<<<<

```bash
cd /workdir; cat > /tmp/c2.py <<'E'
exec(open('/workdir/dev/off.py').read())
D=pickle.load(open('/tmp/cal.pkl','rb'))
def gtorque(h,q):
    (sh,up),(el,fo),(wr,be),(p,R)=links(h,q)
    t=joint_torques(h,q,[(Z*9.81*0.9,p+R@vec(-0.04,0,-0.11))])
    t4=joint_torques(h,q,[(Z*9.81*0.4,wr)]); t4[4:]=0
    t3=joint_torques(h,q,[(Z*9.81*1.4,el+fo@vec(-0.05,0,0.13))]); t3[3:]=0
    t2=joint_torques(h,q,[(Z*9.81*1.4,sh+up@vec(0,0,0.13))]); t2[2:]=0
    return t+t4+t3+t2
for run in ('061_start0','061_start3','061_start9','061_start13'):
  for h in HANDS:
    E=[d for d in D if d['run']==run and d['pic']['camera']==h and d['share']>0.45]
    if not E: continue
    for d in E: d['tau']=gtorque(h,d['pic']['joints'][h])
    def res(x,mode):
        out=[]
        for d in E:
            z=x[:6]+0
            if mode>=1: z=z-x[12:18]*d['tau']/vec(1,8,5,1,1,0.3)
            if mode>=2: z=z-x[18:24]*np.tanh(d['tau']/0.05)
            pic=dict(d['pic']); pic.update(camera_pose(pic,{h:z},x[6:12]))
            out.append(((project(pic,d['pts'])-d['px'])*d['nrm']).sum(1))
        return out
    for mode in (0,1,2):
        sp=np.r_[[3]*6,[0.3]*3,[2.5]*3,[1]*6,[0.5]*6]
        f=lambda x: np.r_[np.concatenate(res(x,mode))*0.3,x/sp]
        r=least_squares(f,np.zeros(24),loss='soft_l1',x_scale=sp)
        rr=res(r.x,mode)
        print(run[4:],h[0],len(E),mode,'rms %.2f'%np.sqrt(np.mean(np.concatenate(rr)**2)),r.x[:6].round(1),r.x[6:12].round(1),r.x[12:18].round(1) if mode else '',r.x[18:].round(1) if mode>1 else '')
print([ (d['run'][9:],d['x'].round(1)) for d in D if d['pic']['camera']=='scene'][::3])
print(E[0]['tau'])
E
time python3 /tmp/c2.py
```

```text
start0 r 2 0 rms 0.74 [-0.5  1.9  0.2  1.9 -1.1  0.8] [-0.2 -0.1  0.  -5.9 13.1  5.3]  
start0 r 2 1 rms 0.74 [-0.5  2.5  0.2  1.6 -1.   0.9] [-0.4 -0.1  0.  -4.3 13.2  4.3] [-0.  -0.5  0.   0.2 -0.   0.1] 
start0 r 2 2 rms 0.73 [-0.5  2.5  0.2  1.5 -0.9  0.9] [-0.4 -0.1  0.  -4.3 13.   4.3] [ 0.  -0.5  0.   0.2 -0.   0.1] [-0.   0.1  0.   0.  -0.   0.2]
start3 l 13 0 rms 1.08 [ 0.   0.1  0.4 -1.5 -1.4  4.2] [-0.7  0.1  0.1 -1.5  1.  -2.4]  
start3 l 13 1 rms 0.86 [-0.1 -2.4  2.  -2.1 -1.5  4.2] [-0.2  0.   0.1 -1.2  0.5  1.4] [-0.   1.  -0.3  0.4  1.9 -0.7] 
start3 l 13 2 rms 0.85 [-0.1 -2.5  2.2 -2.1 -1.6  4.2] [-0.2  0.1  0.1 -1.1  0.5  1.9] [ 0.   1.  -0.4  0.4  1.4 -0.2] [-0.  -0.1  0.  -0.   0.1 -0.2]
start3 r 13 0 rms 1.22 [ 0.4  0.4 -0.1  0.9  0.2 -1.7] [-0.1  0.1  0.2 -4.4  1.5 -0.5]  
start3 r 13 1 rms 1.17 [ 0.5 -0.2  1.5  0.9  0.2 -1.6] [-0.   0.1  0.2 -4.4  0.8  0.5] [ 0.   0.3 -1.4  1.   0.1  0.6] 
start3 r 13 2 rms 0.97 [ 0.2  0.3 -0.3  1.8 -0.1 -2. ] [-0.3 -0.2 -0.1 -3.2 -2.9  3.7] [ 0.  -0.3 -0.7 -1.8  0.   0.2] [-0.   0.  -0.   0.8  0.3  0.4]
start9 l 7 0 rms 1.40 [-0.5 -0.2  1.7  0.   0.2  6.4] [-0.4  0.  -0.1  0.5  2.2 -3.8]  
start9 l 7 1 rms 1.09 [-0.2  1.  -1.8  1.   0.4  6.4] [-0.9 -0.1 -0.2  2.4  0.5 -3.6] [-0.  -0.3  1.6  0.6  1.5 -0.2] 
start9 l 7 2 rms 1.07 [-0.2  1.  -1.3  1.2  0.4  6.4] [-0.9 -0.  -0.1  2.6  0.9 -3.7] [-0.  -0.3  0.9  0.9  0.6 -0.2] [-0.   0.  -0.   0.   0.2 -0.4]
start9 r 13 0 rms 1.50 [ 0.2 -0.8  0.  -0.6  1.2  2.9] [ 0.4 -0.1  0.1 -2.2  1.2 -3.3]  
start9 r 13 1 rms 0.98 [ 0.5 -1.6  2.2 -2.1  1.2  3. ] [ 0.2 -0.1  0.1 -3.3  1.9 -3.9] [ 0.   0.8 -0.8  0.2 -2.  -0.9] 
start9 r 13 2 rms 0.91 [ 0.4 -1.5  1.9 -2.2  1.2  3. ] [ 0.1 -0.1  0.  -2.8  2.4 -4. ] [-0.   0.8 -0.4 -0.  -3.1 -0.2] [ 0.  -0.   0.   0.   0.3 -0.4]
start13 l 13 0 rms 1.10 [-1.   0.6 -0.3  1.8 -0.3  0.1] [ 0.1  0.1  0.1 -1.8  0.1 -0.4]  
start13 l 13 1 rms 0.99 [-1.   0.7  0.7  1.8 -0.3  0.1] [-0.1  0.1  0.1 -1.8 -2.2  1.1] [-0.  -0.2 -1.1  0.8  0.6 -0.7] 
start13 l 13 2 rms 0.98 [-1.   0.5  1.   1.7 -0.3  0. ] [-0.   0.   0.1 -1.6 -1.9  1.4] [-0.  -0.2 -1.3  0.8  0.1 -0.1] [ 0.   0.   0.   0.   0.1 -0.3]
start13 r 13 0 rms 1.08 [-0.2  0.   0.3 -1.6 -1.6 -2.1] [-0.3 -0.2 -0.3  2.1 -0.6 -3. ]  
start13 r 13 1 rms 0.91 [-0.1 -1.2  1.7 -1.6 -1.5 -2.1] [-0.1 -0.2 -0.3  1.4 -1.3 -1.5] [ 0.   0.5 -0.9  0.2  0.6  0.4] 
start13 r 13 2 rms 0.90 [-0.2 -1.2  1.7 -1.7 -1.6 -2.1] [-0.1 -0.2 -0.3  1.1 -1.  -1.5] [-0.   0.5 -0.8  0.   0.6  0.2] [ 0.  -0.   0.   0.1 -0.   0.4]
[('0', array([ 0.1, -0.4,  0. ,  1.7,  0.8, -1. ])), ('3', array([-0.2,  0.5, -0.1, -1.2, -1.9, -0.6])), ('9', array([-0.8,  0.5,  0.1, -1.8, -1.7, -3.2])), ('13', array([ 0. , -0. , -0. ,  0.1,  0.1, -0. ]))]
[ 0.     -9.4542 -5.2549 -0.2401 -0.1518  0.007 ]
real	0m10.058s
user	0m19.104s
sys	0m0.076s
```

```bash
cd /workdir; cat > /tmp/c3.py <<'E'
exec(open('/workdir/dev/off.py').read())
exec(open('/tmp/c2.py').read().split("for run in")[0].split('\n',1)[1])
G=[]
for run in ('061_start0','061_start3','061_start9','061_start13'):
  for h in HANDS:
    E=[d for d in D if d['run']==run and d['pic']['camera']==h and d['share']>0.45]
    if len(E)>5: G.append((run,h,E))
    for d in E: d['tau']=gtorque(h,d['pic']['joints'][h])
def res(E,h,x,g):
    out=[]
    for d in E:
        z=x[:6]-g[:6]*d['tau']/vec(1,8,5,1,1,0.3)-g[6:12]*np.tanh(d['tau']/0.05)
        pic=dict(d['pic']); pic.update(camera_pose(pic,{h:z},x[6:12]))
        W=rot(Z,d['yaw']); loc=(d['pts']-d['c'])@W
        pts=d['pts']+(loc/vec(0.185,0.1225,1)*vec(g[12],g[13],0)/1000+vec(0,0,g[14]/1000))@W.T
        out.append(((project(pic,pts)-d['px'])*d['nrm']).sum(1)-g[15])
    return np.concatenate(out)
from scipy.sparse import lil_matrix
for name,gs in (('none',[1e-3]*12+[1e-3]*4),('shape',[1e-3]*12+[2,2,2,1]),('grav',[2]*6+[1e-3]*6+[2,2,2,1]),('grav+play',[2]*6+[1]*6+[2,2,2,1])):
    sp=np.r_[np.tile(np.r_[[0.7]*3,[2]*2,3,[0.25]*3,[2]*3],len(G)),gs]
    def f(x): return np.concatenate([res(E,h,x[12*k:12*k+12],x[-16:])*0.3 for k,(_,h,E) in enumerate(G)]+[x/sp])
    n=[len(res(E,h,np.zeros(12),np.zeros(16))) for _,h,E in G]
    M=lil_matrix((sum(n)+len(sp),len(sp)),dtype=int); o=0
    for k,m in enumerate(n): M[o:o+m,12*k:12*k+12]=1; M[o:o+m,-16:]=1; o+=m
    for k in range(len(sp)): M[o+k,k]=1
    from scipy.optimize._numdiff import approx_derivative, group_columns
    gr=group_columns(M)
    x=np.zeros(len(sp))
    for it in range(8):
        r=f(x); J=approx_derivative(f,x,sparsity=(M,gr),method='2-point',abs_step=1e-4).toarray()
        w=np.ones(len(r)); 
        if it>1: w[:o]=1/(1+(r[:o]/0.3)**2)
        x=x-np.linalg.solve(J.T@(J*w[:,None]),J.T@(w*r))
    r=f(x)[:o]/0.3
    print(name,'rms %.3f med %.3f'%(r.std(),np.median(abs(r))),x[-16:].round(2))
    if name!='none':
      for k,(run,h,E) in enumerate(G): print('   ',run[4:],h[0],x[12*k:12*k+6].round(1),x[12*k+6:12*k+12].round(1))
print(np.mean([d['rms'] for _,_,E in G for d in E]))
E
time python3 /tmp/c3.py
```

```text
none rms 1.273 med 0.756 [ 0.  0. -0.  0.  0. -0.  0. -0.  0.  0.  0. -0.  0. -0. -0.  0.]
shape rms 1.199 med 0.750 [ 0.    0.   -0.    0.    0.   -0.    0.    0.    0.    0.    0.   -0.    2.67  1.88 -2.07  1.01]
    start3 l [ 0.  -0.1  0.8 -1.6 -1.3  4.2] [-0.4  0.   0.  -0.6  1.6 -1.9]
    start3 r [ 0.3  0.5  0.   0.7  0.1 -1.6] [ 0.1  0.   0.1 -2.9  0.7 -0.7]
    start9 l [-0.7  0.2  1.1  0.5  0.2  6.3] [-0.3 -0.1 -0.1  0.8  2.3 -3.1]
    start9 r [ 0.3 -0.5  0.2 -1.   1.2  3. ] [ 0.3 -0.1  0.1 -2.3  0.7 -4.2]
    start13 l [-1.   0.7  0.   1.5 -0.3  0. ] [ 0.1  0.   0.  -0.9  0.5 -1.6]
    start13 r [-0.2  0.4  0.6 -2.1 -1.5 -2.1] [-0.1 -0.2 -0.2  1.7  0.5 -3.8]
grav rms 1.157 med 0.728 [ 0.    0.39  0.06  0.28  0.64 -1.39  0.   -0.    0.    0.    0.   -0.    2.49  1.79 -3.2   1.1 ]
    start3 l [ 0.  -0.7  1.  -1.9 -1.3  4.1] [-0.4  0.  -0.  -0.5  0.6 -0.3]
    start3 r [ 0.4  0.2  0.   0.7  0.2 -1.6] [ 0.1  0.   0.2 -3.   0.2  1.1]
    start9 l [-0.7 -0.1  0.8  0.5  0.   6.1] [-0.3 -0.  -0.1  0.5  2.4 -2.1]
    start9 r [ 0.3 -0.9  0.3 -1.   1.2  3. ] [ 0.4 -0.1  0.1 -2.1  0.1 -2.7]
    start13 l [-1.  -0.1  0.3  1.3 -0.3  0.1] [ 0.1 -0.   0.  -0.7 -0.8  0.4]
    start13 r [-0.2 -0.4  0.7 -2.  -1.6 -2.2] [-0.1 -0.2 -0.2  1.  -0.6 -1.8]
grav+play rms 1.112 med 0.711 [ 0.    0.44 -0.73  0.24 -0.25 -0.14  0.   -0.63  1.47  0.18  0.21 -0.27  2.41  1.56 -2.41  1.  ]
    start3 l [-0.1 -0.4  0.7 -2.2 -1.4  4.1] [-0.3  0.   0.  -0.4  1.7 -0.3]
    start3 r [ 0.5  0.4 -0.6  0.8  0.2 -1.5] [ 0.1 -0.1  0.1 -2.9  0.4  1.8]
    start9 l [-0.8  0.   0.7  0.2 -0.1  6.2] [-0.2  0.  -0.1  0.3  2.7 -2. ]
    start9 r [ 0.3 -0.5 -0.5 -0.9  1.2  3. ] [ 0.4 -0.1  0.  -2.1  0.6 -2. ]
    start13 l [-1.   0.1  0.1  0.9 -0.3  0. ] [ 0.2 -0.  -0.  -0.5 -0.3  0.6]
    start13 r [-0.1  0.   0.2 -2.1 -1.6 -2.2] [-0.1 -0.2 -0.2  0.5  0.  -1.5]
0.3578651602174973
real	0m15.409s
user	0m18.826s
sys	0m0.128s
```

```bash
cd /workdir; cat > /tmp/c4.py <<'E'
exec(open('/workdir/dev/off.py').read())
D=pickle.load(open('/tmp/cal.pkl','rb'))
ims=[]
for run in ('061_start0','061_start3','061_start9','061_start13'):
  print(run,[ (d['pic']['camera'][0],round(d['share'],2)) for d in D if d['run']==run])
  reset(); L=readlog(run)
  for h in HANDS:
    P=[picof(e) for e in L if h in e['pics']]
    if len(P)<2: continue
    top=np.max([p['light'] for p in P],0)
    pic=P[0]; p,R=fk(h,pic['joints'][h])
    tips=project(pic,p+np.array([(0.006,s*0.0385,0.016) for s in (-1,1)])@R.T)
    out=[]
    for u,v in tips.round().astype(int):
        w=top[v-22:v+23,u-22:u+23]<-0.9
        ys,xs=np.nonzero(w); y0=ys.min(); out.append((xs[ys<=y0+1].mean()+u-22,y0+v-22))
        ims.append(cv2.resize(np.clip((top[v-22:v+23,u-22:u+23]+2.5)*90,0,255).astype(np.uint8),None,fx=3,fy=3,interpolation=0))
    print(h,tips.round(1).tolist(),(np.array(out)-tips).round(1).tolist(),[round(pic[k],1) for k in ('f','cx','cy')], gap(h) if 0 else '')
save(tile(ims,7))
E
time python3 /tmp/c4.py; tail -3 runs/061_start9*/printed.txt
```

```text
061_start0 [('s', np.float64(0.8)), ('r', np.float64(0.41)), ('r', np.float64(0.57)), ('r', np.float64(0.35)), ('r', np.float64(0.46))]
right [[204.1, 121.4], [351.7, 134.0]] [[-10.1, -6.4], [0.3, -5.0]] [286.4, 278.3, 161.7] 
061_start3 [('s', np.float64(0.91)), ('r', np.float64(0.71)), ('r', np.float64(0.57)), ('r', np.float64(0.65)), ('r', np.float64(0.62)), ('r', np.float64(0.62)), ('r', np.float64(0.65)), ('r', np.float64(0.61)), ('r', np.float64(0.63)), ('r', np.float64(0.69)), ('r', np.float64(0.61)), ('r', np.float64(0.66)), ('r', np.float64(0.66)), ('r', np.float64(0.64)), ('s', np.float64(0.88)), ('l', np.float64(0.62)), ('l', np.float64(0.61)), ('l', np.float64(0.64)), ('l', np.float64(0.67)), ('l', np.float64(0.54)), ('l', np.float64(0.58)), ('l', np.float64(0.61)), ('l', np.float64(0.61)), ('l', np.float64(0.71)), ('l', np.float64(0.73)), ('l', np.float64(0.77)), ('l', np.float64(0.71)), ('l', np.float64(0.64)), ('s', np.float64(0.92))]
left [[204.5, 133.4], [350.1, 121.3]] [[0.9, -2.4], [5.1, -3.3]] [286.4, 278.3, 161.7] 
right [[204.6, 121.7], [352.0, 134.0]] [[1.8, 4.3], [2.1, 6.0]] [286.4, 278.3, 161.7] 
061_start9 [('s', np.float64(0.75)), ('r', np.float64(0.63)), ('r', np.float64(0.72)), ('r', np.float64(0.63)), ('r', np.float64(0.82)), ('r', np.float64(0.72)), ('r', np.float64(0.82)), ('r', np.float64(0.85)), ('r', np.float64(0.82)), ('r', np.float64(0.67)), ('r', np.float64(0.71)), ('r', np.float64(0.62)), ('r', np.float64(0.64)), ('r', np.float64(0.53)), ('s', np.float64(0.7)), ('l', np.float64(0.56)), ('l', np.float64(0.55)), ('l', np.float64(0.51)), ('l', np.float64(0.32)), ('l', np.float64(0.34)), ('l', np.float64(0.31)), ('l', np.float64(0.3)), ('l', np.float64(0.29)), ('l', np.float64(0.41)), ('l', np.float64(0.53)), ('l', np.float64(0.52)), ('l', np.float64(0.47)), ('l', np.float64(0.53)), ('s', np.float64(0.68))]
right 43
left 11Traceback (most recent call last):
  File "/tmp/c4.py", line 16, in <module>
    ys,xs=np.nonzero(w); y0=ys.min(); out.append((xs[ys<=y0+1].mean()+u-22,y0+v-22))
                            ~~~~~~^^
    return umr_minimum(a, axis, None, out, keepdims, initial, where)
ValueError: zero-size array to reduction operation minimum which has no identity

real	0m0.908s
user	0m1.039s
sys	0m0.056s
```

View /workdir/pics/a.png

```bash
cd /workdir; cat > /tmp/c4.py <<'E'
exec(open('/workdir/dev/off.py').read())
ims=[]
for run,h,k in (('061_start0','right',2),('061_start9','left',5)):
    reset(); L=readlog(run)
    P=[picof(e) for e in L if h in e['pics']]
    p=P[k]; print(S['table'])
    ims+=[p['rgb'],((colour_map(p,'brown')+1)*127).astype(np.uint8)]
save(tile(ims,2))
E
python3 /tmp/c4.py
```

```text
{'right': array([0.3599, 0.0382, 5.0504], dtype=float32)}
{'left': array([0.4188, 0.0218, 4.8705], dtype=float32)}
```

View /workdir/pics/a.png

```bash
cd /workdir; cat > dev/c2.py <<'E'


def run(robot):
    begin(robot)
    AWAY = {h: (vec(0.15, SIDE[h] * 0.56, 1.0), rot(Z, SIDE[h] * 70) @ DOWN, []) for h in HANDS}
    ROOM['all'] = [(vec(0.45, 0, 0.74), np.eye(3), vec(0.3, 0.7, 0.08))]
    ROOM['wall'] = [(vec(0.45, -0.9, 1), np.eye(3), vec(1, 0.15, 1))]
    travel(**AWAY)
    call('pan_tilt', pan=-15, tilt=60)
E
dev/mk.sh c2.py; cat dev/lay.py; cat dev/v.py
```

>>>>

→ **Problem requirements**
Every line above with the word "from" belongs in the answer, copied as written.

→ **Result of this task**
from scipy.sparse import lil_matrix
    from scipy.optimize._numdiff import approx_derivative, group_columns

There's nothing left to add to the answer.